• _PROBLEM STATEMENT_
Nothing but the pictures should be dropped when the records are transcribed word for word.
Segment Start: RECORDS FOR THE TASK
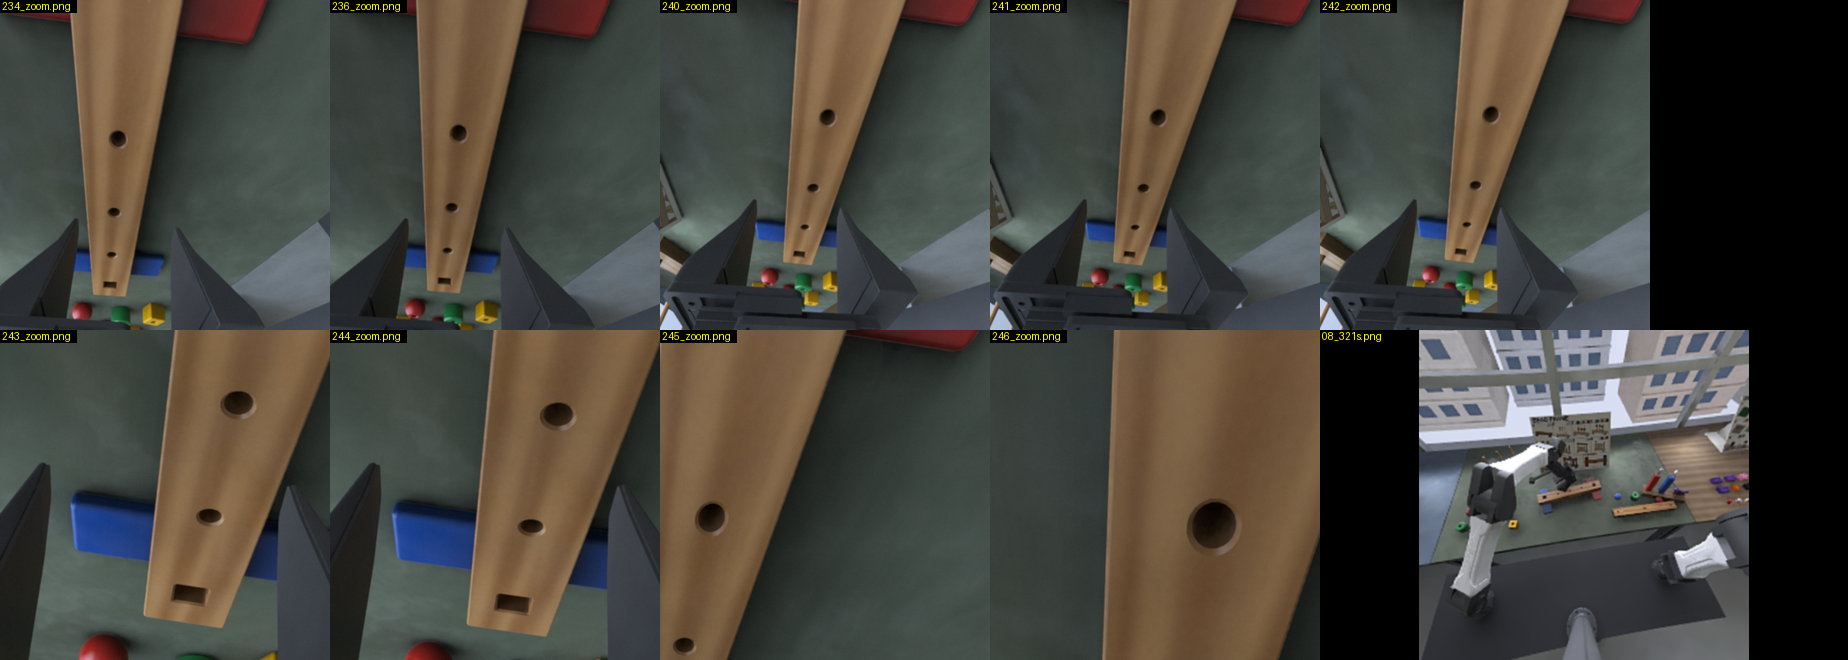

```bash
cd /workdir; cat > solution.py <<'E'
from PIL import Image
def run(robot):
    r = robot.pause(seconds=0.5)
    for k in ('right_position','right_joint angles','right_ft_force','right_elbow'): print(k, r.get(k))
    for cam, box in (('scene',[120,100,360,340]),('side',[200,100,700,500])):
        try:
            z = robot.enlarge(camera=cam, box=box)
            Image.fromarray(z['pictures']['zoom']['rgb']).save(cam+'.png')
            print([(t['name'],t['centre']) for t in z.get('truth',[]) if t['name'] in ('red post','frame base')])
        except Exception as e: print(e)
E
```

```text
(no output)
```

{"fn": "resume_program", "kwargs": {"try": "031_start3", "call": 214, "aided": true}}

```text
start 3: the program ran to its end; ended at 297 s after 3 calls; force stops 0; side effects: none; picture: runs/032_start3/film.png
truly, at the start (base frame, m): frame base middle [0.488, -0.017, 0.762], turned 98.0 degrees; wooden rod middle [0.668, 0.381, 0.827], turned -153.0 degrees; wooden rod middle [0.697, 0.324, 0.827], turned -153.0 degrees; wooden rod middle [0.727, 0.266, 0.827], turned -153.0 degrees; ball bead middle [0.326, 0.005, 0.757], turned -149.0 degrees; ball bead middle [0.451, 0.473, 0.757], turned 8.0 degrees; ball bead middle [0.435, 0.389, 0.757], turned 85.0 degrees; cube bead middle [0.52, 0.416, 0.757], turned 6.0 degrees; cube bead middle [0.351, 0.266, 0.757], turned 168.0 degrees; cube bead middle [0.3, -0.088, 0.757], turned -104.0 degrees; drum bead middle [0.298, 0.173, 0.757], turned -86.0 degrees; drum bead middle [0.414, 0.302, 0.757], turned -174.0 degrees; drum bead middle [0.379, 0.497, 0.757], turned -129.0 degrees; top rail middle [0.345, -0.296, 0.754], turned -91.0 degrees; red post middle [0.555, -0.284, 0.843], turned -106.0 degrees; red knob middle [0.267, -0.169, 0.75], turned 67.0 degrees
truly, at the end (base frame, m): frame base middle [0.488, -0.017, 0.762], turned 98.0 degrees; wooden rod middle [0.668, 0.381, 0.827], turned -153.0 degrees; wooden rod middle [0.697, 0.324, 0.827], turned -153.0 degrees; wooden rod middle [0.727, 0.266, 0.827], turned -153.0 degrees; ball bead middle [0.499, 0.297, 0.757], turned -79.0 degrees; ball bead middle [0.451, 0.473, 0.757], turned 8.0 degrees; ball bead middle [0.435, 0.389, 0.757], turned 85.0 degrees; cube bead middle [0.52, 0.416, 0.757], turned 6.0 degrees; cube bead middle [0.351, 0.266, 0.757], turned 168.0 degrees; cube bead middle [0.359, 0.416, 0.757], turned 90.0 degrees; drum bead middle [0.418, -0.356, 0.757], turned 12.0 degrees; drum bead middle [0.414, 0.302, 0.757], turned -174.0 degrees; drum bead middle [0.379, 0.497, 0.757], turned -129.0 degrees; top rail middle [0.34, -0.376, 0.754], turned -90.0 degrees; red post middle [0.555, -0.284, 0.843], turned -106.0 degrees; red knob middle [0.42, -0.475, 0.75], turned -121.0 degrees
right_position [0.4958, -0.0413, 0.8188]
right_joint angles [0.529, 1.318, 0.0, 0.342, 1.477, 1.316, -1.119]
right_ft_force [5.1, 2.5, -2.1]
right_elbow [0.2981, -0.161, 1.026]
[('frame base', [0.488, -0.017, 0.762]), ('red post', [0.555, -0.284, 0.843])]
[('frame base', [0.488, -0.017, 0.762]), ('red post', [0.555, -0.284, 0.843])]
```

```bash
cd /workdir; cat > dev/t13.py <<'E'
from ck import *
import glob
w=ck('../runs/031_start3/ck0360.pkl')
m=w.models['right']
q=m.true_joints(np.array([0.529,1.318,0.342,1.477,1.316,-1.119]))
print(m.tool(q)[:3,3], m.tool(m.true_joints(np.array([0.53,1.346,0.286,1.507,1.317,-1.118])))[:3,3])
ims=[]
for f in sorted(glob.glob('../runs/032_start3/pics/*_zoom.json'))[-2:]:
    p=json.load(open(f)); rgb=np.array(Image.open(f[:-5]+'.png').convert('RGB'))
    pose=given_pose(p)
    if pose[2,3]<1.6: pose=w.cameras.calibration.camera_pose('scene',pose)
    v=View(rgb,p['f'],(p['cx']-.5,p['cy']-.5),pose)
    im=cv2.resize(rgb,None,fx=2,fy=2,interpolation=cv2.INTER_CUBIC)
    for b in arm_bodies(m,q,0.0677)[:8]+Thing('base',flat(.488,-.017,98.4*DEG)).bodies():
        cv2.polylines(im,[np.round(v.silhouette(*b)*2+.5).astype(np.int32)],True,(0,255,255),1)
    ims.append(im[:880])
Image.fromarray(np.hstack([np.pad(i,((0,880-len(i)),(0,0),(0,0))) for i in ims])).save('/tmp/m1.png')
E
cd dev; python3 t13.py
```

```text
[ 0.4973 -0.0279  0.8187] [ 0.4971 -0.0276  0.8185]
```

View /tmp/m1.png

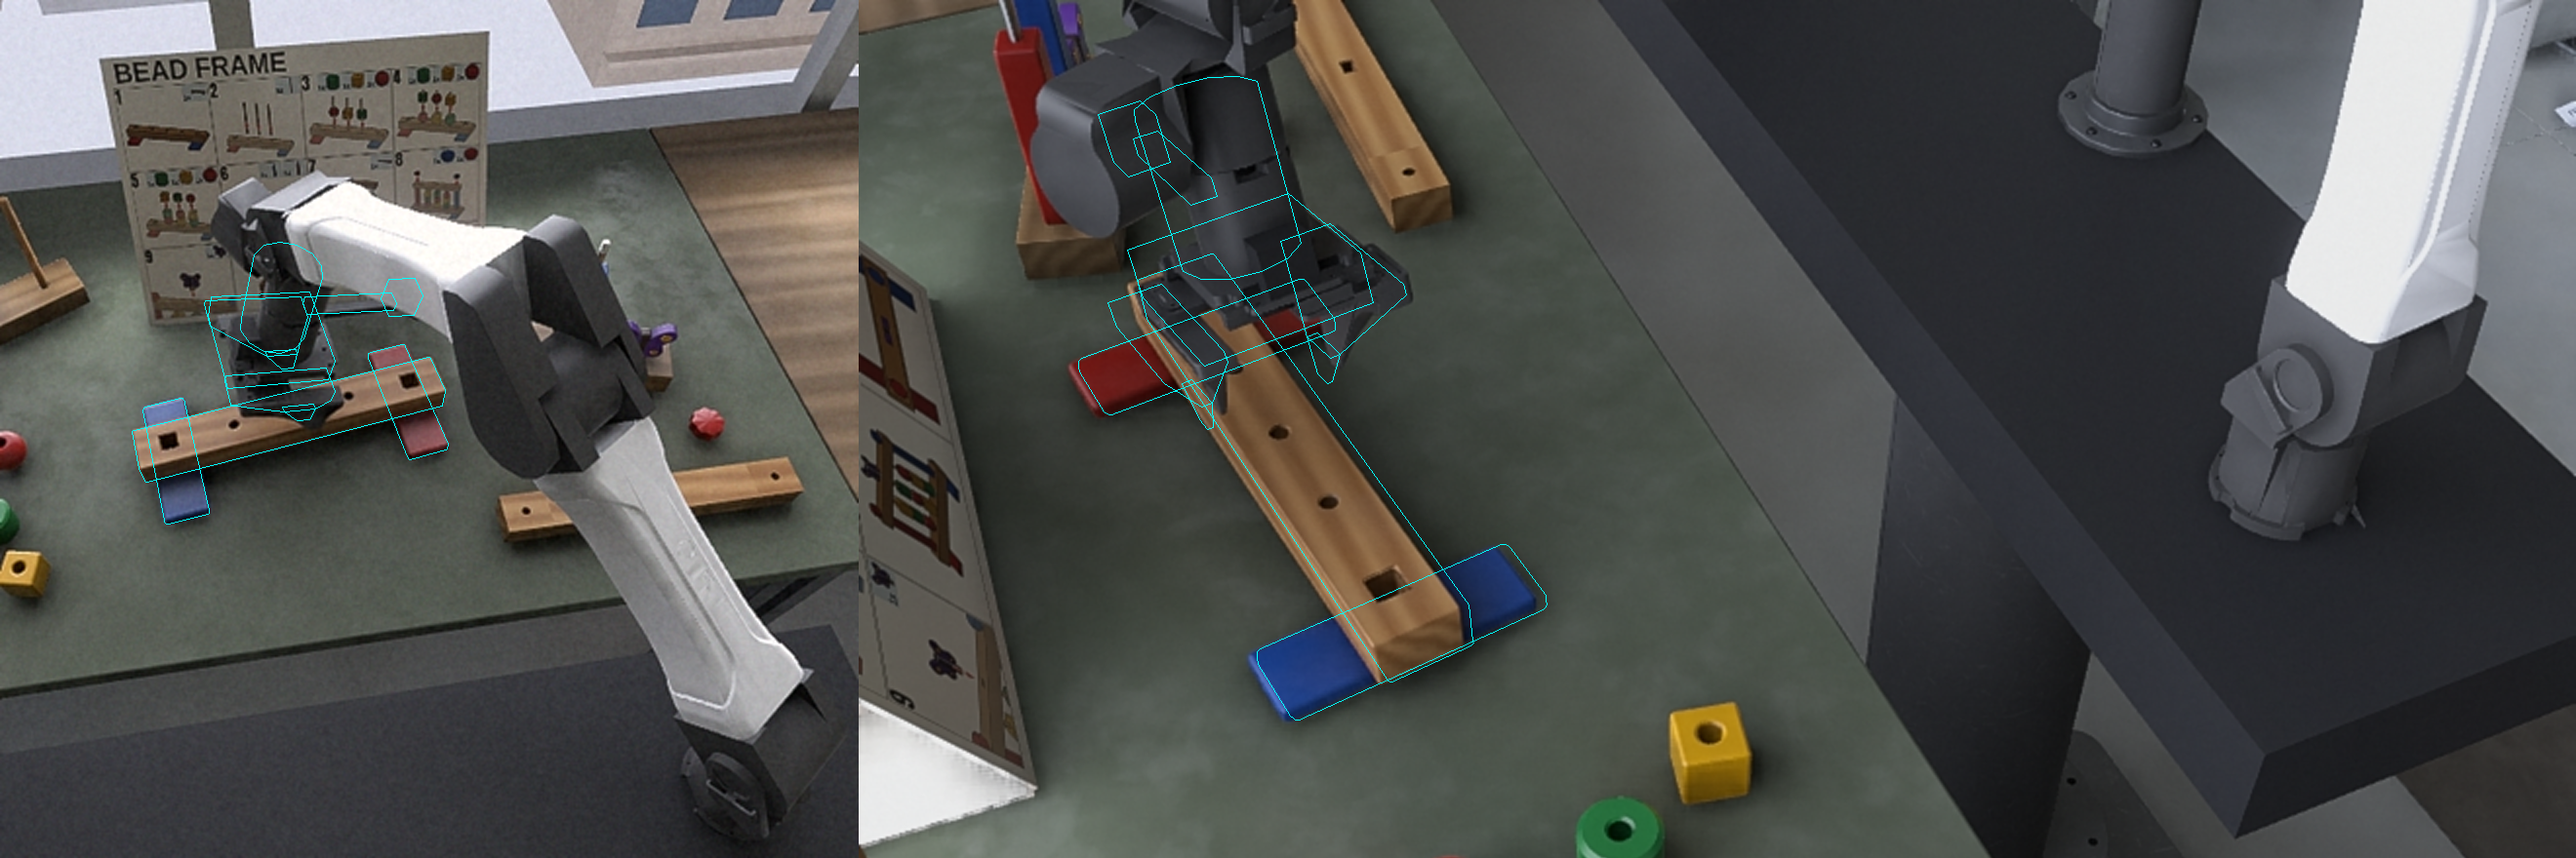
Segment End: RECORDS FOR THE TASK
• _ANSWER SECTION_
```bash
cd /workdir; cat > solution.py <<'E'
from PIL import Image
def run(robot):
    r = robot.pause(seconds=0.5)
    for k in ('right_position','right_joint angles','right_ft_force','right_elbow'): print(k, r.get(k))
    for cam, box in (('scene',[120,100,360,340]),('side',[200,100,700,500])):
        try:
            z = robot.enlarge(camera=cam, box=box)
            Image.fromarray(z['pictures']['zoom']['rgb']).save(cam+'.png')
            print([(t['name'],t['centre']) for t in z.get('truth',[]) if t['name'] in ('red post','frame base')])
        except Exception as e: print(e)
E
```

```text
(no output)
```

{"fn": "resume_program", "kwargs": {"try": "031_start3", "call": 214, "aided": true}}

```text
start 3: the program ran to its end; ended at 297 s after 3 calls; force stops 0; side effects: none; picture: runs/032_start3/film.png
truly, at the start (base frame, m): frame base middle [0.488, -0.017, 0.762], turned 98.0 degrees; wooden rod middle [0.668, 0.381, 0.827], turned -153.0 degrees; wooden rod middle [0.697, 0.324, 0.827], turned -153.0 degrees; wooden rod middle [0.727, 0.266, 0.827], turned -153.0 degrees; ball bead middle [0.326, 0.005, 0.757], turned -149.0 degrees; ball bead middle [0.451, 0.473, 0.757], turned 8.0 degrees; ball bead middle [0.435, 0.389, 0.757], turned 85.0 degrees; cube bead middle [0.52, 0.416, 0.757], turned 6.0 degrees; cube bead middle [0.351, 0.266, 0.757], turned 168.0 degrees; cube bead middle [0.3, -0.088, 0.757], turned -104.0 degrees; drum bead middle [0.298, 0.173, 0.757], turned -86.0 degrees; drum bead middle [0.414, 0.302, 0.757], turned -174.0 degrees; drum bead middle [0.379, 0.497, 0.757], turned -129.0 degrees; top rail middle [0.345, -0.296, 0.754], turned -91.0 degrees; red post middle [0.555, -0.284, 0.843], turned -106.0 degrees; red knob middle [0.267, -0.169, 0.75], turned 67.0 degrees
truly, at the end (base frame, m): frame base middle [0.488, -0.017, 0.762], turned 98.0 degrees; wooden rod middle [0.668, 0.381, 0.827], turned -153.0 degrees; wooden rod middle [0.697, 0.324, 0.827], turned -153.0 degrees; wooden rod middle [0.727, 0.266, 0.827], turned -153.0 degrees; ball bead middle [0.499, 0.297, 0.757], turned -79.0 degrees; ball bead middle [0.451, 0.473, 0.757], turned 8.0 degrees; ball bead middle [0.435, 0.389, 0.757], turned 85.0 degrees; cube bead middle [0.52, 0.416, 0.757], turned 6.0 degrees; cube bead middle [0.351, 0.266, 0.757], turned 168.0 degrees; cube bead middle [0.359, 0.416, 0.757], turned 90.0 degrees; drum bead middle [0.418, -0.356, 0.757], turned 12.0 degrees; drum bead middle [0.414, 0.302, 0.757], turned -174.0 degrees; drum bead middle [0.379, 0.497, 0.757], turned -129.0 degrees; top rail middle [0.34, -0.376, 0.754], turned -90.0 degrees; red post middle [0.555, -0.284, 0.843], turned -106.0 degrees; red knob middle [0.42, -0.475, 0.75], turned -121.0 degrees
right_position [0.4958, -0.0413, 0.8188]
right_joint angles [0.529, 1.318, 0.0, 0.342, 1.477, 1.316, -1.119]
right_ft_force [5.1, 2.5, -2.1]
right_elbow [0.2981, -0.161, 1.026]
[('frame base', [0.488, -0.017, 0.762]), ('red post', [0.555, -0.284, 0.843])]
[('frame base', [0.488, -0.017, 0.762]), ('red post', [0.555, -0.284, 0.843])]
```

```bash
cd /workdir; cat > dev/t13.py <<'E'
from ck import *
import glob
w=ck('../runs/031_start3/ck0360.pkl')
m=w.models['right']
q=m.true_joints(np.array([0.529,1.318,0.342,1.477,1.316,-1.119]))
print(m.tool(q)[:3,3], m.tool(m.true_joints(np.array([0.53,1.346,0.286,1.507,1.317,-1.118])))[:3,3])
ims=[]
for f in sorted(glob.glob('../runs/032_start3/pics/*_zoom.json'))[-2:]:
    p=json.load(open(f)); rgb=np.array(Image.open(f[:-5]+'.png').convert('RGB'))
    pose=given_pose(p)
    if pose[2,3]<1.6: pose=w.cameras.calibration.camera_pose('scene',pose)
    v=View(rgb,p['f'],(p['cx']-.5,p['cy']-.5),pose)
    im=cv2.resize(rgb,None,fx=2,fy=2,interpolation=cv2.INTER_CUBIC)
    for b in arm_bodies(m,q,0.0677)[:8]+Thing('base',flat(.488,-.017,98.4*DEG)).bodies():
        cv2.polylines(im,[np.round(v.silhouette(*b)*2+.5).astype(np.int32)],True,(0,255,255),1)
    ims.append(im[:880])
Image.fromarray(np.hstack([np.pad(i,((0,880-len(i)),(0,0),(0,0))) for i in ims])).save('/tmp/m1.png')
E
cd dev; python3 t13.py
```

```text
[ 0.4973 -0.0279  0.8187] [ 0.4971 -0.0276  0.8185]
```

View /tmp/m1.png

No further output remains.